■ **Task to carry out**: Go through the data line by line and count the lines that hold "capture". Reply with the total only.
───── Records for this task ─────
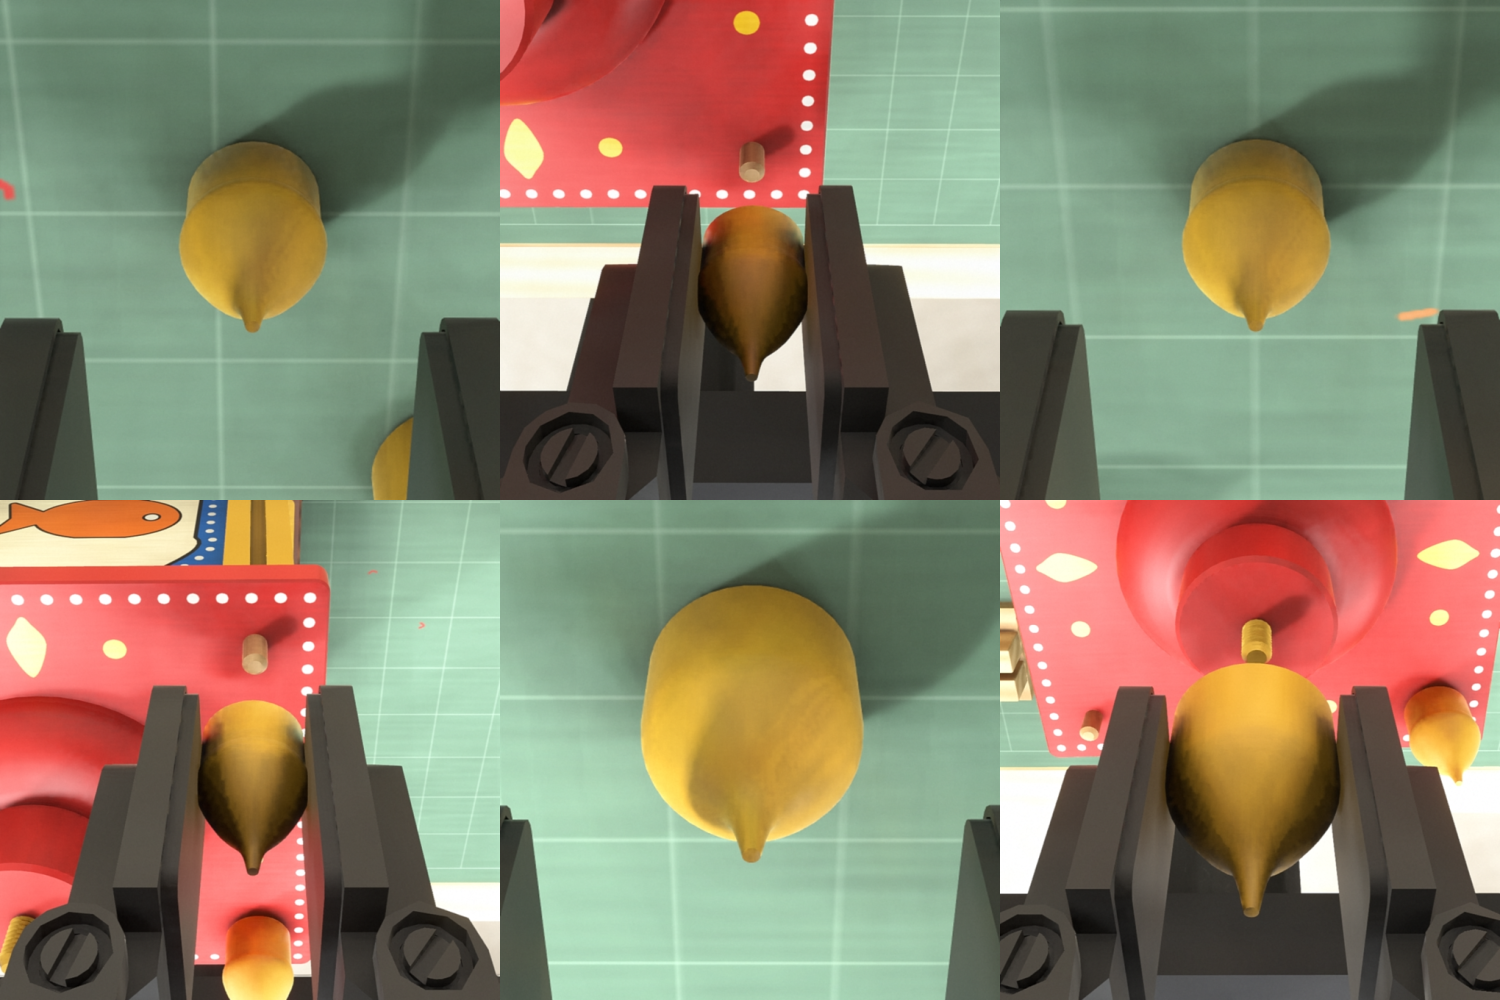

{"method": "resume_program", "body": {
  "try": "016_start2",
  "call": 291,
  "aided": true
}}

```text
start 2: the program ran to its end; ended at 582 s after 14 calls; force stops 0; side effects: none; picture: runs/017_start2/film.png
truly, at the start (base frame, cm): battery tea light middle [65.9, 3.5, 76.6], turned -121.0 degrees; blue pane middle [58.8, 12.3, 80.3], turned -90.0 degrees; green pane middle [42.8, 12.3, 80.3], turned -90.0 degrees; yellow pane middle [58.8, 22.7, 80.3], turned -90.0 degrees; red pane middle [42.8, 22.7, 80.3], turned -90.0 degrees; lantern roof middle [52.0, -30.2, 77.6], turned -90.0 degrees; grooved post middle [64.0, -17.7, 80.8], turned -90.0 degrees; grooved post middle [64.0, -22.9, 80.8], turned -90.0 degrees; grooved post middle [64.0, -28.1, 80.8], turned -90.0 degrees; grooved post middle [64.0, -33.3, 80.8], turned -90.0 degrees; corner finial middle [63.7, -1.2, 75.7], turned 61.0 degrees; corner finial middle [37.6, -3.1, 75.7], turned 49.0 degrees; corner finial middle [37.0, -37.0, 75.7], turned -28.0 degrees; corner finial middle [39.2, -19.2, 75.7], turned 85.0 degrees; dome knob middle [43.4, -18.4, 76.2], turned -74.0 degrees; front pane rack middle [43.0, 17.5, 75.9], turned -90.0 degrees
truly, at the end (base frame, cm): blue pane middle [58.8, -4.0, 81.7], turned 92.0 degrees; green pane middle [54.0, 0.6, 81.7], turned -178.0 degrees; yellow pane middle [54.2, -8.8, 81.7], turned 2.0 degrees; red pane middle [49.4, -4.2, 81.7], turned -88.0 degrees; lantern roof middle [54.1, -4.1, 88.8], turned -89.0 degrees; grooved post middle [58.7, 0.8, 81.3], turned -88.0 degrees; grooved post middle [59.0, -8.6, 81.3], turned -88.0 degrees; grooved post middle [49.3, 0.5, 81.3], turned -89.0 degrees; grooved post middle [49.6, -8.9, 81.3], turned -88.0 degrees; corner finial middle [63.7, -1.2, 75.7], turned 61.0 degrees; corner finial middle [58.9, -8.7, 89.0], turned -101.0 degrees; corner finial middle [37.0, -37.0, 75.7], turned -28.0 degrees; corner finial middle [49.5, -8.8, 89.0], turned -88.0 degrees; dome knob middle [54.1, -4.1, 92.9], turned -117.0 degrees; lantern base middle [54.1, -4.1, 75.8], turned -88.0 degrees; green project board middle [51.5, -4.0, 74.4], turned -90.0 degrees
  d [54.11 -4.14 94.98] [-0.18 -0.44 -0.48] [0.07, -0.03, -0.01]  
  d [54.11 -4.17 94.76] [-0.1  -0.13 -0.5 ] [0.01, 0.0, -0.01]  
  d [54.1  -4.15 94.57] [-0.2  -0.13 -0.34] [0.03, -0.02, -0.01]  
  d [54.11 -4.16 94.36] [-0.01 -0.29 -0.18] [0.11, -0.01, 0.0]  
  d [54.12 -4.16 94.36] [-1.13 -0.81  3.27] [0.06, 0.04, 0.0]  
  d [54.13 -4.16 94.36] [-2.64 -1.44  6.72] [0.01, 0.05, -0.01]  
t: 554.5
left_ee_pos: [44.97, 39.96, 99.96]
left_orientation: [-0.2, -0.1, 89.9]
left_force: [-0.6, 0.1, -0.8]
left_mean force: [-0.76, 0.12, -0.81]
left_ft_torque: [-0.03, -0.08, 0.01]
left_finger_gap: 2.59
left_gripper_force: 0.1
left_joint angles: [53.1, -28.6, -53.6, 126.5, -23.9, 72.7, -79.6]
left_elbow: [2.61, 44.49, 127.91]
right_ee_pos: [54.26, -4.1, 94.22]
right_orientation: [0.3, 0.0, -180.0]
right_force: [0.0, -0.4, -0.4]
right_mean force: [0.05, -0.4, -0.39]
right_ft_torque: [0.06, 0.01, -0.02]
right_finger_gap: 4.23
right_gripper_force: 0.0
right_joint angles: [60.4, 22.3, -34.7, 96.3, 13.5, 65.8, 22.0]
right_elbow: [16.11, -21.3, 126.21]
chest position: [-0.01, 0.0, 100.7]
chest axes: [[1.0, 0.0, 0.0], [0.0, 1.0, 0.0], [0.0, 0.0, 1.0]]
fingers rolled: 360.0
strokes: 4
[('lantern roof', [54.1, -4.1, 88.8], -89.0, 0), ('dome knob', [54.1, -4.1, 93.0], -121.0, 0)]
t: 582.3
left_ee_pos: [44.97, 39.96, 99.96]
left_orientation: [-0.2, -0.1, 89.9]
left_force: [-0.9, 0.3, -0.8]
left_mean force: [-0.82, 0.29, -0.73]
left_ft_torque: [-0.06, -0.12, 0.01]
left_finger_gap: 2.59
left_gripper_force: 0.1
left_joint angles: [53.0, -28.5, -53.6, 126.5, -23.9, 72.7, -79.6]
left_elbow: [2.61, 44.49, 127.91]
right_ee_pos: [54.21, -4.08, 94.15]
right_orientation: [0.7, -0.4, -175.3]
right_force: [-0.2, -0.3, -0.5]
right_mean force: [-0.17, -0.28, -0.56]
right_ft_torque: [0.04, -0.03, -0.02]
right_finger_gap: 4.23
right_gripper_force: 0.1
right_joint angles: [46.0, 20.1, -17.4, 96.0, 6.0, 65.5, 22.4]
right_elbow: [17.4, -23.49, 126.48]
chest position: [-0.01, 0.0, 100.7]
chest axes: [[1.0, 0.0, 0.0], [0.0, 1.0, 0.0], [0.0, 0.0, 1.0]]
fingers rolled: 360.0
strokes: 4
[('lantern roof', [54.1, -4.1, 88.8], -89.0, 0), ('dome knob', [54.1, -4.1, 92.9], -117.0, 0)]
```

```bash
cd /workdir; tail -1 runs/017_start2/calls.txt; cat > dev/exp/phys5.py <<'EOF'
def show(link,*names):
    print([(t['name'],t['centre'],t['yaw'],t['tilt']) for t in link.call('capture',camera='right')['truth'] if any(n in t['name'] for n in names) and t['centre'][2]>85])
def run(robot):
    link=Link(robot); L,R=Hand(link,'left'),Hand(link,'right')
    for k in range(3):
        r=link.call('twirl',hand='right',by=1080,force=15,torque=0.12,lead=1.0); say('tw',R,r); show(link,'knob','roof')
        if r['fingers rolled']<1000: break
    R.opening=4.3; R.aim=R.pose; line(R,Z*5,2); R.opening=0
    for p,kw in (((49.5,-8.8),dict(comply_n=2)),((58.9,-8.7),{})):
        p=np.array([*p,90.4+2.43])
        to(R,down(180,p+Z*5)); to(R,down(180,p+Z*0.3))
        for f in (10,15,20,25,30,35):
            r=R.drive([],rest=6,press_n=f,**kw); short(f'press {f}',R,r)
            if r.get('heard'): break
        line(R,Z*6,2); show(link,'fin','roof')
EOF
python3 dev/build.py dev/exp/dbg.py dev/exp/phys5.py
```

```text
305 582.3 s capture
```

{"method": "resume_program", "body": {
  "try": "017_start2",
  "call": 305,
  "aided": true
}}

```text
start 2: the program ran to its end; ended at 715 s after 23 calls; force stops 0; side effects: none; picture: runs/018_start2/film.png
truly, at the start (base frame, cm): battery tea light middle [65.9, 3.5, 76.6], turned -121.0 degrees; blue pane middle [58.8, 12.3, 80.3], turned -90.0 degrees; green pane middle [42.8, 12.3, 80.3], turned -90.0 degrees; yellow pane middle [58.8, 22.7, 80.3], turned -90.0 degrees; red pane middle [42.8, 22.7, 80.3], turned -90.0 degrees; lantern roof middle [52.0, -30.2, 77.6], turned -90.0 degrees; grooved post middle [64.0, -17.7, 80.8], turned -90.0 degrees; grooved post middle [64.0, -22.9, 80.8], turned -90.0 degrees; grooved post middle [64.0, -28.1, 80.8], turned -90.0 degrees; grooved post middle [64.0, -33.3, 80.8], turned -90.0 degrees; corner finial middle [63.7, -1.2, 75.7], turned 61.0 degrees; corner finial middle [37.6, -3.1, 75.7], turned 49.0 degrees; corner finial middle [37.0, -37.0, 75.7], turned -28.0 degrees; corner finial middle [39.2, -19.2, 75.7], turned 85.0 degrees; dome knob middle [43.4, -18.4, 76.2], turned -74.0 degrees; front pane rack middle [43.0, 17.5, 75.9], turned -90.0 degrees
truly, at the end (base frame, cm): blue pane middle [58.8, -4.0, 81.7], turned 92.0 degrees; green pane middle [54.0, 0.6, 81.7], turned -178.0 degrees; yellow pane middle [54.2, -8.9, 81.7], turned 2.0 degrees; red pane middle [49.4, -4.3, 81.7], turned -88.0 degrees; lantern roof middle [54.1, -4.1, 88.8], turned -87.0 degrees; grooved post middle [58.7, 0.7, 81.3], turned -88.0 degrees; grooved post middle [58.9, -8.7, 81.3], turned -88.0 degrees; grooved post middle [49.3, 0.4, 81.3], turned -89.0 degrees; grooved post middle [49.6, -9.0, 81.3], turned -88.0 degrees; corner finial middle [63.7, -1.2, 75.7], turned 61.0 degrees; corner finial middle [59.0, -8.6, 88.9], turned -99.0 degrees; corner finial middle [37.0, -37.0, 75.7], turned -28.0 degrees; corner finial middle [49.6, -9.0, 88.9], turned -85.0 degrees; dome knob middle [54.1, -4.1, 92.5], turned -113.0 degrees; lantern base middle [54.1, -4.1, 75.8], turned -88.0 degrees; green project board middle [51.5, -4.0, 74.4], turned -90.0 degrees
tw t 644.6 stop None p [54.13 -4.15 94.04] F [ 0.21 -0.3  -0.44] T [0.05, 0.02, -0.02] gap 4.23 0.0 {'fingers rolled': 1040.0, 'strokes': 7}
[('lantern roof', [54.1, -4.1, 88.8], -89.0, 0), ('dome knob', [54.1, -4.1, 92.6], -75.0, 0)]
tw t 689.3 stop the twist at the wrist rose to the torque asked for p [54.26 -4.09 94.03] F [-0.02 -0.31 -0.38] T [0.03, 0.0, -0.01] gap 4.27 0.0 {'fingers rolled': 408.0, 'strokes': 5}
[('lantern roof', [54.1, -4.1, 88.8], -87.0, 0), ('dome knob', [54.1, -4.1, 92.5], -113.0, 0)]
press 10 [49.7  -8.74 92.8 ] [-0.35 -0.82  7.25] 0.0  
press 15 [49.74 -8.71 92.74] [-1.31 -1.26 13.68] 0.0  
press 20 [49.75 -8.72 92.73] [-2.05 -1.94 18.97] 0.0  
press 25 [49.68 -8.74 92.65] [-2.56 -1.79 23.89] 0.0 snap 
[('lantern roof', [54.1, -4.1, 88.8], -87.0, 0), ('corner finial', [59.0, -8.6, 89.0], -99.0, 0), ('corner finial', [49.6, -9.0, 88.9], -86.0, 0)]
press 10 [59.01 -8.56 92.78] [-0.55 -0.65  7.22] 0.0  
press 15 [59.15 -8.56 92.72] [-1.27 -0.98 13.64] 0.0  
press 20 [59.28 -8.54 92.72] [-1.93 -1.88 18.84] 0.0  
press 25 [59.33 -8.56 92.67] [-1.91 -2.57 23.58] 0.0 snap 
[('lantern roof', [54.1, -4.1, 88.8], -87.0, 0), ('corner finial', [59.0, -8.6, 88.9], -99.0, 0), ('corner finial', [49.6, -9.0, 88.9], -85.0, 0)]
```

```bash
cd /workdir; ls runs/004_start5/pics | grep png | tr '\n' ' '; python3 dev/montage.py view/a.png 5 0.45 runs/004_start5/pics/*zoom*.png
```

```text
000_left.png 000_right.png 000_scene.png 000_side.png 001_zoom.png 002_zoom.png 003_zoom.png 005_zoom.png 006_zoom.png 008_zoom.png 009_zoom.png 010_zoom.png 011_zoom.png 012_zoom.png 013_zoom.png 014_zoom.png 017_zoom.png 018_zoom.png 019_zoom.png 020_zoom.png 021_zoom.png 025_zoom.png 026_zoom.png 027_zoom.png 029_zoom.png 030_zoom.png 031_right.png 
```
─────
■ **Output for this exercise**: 2